Sujet : Re: Operator precedence
De : mail (at) *nospam* axel-reichert.de (Axel Reichert)
Groupes : comp.lang.awkDate : 30. May 2024, 09:17:04
Autres entêtes
Organisation : A noiseless patient Spider
Message-ID : <87ikyvk933.fsf@axel-reichert.de>
References : 1 2 3 4
User-Agent : Gnus/5.13 (Gnus v5.13) Emacs/28.2 (gnu/linux)
Janis Papanagnou <janis_papanagnou+
ng@hotmail.com> writes:
Are you saying that the order
unary minus
exponentiation
binary minus
is somehow "wrong"?
It certainly feels like this to me. When thinking about the "why", I
could see two "arguments":
1. Unary and binary minus, while not identical operators, at least
visually are identical. Hence it reduces the cognitive load on the
reader of source code, who does not need to remember that unary minus
and binary minus are "on opposite sides of the 'exponentiation fence'".

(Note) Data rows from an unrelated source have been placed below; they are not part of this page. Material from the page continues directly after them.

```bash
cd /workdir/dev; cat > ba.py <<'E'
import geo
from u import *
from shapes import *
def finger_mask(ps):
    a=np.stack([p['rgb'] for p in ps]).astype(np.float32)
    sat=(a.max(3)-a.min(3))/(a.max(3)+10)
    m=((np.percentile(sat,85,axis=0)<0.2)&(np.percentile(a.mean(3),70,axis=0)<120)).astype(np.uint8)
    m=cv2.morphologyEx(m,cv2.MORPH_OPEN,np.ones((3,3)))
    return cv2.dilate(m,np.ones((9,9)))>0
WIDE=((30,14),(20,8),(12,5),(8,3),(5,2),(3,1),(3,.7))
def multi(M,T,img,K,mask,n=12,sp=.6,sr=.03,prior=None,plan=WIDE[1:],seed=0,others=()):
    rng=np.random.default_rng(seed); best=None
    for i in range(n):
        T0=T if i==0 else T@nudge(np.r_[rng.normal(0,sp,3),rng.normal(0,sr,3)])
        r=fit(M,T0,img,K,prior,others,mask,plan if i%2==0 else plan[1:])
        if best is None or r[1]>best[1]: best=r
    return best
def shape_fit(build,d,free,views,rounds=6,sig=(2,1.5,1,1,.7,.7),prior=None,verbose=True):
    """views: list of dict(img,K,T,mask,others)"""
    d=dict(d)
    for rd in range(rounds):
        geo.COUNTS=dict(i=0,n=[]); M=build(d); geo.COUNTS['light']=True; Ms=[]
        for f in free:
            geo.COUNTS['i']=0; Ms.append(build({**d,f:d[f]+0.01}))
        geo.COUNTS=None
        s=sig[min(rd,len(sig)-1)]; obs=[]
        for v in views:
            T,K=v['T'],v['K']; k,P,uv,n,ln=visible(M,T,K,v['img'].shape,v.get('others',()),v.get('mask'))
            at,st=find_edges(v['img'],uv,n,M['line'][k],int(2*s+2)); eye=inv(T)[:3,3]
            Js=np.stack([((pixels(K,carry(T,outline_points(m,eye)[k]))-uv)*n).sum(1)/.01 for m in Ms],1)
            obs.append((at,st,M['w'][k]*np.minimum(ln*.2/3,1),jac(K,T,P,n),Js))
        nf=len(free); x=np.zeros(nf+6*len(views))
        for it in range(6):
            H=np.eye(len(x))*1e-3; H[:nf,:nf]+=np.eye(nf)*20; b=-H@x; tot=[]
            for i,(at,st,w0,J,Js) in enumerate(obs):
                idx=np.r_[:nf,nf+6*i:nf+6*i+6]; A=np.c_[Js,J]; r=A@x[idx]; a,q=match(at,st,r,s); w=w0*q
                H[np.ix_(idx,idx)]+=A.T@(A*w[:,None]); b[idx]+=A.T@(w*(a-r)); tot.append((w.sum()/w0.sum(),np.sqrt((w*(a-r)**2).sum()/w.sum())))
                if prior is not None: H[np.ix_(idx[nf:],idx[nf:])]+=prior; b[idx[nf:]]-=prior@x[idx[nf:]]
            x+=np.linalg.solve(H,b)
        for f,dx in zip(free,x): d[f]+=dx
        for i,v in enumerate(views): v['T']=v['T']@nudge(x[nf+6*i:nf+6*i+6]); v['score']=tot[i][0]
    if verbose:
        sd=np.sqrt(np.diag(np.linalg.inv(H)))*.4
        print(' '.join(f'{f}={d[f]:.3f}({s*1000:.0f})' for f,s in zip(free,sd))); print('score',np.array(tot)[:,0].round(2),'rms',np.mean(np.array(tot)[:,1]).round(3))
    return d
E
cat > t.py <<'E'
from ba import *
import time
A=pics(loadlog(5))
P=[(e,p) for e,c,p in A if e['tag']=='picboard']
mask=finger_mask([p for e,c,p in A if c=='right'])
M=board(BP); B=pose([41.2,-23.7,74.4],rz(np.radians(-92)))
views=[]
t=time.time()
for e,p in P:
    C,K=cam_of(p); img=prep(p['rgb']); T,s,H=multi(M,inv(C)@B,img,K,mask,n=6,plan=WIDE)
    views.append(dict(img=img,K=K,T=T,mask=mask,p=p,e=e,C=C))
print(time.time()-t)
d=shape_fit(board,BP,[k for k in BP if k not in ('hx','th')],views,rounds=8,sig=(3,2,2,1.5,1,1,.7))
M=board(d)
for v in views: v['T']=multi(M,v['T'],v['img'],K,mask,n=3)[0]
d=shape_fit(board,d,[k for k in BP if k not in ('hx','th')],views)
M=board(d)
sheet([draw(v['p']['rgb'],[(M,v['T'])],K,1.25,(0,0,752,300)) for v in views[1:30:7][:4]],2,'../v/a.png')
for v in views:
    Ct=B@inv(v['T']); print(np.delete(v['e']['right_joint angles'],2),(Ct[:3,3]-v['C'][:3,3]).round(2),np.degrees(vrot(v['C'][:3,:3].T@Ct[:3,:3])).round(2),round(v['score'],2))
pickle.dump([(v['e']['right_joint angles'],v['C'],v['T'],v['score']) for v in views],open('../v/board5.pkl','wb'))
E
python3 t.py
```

2. Mathematical programming is algorithms (often beautifully typeset
with (La)TeX) transformed into more mundane ASCII-text representations
(which I see as a technical limitation). Using different operator
precedence depending on the visual representation is certainly confusing
if not dangerous (error-prone coding). Also, I do not see the benefit of
deviating from the mathematical convention.
With the rather new trend to use UTF characters in source code (lambda
and other greek letter, arrows) the visual distinction between printed
math and written source gets smaller, so it makes less and less sense to
use different conventions for the two.